What are the other requirements which must be met for a fiancé visa? 

In addition to the requirement to have met, there are several other criteria to be granted a fiancé visa; these include:

  • The sponsor must be a UK citizen or a person who is settled in the UK (i.e. they are settled under the EU Settlement Scheme, or they have permanent residence or Indefinite Leave to Remain).
  • The couple must intend to live together on a permanent basis once married or in a civil partnership
  • You have sufficient money and accommodation without needing to access public funds (i.e. social security benefits) – this must apply both before the marriage/civil partnership, and after.
  • You must have passed an English language test certificate in speaking and listening from an English language test provider – this must be at A1 level or higher of the CEBR standard. This requirement will be ignored if the applicant is over 65 years or they have a mental or physical impairment which would prevent them from taking the test. This requirement can also be bypassed if the applicant is from Antigua and Barbuda; Australia; the Bahamas; Barbados; Belize; Canada; Dominica; Grenada; Guyana; Jamaica; New Zealand; St Kitts and Nevis; St Lucia; St Vincent and the Grenadines; Trinidad and Tobago; United States of America. This can also be satisfied based on a degree level qualification taught or researched in English.

During the period when the non-EEA national is in the country on a fiancé visa, they will not be permitted to work

Related Article: Read more on English Language Test Requirement Exemption here.
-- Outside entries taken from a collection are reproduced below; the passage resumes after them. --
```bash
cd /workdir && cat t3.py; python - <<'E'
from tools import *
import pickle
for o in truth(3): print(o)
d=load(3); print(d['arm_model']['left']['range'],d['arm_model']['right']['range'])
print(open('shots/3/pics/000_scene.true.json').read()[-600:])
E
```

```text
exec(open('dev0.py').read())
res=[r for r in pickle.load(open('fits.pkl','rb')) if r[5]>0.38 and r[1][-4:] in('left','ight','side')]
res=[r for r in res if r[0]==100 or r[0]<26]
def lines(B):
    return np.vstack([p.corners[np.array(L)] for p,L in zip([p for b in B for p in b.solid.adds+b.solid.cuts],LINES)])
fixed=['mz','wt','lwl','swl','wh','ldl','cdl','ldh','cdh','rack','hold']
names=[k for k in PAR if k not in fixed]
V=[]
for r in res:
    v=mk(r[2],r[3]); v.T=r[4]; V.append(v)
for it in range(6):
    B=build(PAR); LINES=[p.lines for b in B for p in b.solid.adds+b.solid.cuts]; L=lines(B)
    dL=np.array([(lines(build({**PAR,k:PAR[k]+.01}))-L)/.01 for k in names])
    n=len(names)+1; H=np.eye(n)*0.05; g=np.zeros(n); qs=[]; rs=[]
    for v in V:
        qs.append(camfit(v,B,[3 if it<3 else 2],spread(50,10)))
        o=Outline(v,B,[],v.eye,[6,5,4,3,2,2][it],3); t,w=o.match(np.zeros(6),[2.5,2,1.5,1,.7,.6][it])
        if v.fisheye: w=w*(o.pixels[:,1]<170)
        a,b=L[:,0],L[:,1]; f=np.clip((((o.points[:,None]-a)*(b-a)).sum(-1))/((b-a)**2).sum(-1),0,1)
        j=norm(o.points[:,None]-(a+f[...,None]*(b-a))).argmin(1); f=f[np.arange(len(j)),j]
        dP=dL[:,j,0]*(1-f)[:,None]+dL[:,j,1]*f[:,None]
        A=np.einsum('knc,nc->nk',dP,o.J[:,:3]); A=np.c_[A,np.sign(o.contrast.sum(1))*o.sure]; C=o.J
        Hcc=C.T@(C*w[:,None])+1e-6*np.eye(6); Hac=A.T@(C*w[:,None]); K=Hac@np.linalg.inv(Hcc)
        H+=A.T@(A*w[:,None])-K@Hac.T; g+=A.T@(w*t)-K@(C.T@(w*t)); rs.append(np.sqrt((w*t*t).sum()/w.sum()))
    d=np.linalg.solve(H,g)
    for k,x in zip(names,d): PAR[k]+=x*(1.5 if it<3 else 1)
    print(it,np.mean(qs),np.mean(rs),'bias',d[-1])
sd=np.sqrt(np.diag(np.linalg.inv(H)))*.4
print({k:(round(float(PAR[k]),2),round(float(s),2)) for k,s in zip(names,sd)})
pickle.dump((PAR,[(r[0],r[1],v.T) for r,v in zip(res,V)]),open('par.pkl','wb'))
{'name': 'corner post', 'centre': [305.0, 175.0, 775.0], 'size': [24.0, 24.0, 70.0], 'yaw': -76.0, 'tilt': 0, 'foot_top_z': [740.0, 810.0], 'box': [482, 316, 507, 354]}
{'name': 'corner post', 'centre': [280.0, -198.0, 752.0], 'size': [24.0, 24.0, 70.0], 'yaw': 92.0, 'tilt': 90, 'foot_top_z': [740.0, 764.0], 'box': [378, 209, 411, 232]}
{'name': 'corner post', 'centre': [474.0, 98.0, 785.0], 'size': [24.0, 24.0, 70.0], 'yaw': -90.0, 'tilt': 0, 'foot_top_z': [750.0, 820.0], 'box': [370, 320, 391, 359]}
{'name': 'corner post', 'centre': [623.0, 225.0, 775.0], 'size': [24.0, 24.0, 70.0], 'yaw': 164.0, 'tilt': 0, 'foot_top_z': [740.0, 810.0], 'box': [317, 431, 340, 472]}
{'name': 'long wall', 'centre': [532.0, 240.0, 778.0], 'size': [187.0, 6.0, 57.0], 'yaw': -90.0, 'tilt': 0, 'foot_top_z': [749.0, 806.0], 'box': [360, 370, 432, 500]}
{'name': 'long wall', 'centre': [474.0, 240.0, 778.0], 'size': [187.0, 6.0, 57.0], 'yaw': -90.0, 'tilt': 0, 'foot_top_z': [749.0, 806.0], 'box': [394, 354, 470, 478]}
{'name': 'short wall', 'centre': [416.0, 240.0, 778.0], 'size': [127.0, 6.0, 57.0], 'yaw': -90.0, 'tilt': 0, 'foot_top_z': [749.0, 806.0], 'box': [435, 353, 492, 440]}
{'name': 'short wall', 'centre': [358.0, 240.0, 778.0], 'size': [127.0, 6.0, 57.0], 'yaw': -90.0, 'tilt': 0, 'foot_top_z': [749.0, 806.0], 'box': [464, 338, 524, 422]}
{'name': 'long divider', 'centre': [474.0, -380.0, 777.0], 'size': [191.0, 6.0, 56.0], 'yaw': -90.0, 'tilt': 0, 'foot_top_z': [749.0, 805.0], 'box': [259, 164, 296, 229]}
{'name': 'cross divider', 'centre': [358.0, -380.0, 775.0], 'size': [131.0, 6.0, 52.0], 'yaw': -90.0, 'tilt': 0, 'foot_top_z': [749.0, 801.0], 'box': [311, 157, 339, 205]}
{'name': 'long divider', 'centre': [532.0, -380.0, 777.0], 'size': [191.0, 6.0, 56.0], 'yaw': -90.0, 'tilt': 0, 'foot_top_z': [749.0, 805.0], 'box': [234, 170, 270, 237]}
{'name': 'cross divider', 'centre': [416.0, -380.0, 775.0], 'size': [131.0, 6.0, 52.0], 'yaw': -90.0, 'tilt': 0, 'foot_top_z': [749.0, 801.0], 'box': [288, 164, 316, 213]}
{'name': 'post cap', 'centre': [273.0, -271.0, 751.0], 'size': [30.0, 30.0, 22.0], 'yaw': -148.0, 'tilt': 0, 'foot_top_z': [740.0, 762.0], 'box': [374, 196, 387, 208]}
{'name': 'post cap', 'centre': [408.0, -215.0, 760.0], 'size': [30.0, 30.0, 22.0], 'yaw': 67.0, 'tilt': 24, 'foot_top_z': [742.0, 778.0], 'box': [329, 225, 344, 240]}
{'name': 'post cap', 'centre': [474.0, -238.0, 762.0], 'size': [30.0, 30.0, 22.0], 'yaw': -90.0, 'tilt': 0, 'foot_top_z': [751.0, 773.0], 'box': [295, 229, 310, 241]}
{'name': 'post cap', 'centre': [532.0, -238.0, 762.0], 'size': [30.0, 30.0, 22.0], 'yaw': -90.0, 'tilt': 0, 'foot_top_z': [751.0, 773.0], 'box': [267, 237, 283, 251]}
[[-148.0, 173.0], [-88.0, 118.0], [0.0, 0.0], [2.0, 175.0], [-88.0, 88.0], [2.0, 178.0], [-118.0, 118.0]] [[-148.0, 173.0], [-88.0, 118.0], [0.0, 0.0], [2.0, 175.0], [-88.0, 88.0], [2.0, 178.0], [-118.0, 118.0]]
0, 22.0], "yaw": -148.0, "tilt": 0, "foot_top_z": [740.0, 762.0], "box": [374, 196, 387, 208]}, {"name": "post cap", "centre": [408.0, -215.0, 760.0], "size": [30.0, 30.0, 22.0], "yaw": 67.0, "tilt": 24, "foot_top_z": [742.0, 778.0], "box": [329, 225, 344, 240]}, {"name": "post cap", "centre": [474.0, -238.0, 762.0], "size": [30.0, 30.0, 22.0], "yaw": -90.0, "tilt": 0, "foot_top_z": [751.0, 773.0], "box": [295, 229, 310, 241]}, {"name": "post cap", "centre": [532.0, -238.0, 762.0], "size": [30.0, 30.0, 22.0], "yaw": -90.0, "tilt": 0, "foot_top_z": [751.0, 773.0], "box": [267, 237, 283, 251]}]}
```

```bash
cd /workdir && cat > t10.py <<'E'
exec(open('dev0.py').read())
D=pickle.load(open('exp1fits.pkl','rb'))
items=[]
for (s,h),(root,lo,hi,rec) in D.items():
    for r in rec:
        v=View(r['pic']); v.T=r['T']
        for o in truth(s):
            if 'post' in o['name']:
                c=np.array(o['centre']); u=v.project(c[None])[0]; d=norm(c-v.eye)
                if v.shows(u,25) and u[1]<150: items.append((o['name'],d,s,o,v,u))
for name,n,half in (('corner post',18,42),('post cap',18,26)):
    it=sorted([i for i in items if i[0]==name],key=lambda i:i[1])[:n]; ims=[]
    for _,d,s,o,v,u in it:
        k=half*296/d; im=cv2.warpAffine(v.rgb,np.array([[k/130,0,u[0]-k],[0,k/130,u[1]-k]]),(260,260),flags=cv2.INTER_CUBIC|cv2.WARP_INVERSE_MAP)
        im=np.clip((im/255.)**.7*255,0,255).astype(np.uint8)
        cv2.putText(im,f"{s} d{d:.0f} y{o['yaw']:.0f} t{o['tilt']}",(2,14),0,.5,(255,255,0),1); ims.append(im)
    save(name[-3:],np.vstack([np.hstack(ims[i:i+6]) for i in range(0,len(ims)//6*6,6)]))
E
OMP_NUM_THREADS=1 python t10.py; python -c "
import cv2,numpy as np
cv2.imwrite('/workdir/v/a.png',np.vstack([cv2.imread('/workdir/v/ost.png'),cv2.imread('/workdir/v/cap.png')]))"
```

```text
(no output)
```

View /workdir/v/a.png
Extending your fiancé visa 

The fiancé visa is only granted for a relatively short duration of six months to allow for the marriage or civil partnership ceremony to take place. Once this is completed, the non-EEA national will then be able to apply for a partner/spouse visa which will allow them to stay for 2.5 years. This can then be further extended for another 2.5 years after which has reached five continuous years in the UK, they can then consider applying for Indefinite Leave to Remain.

Final words 

To satisfy the home office that your intended marriage/civil partnership is genuine, you will need to have met in person. The key is making sure that you meet the threshold of ‘making the acquaintance of’. If you are unsure if you will meet the requirements of the Home Office, it is advisable to hold off submitting your fiancé visa application until you have spoken to an immigration Solicitor. You may need to take additional steps before this is fully met to the satisfaction of a case officer. And if you have already been refused, it will then be important to provide evidence that a meeting in the sense of ‘making the acquaintance of’ has now taken place.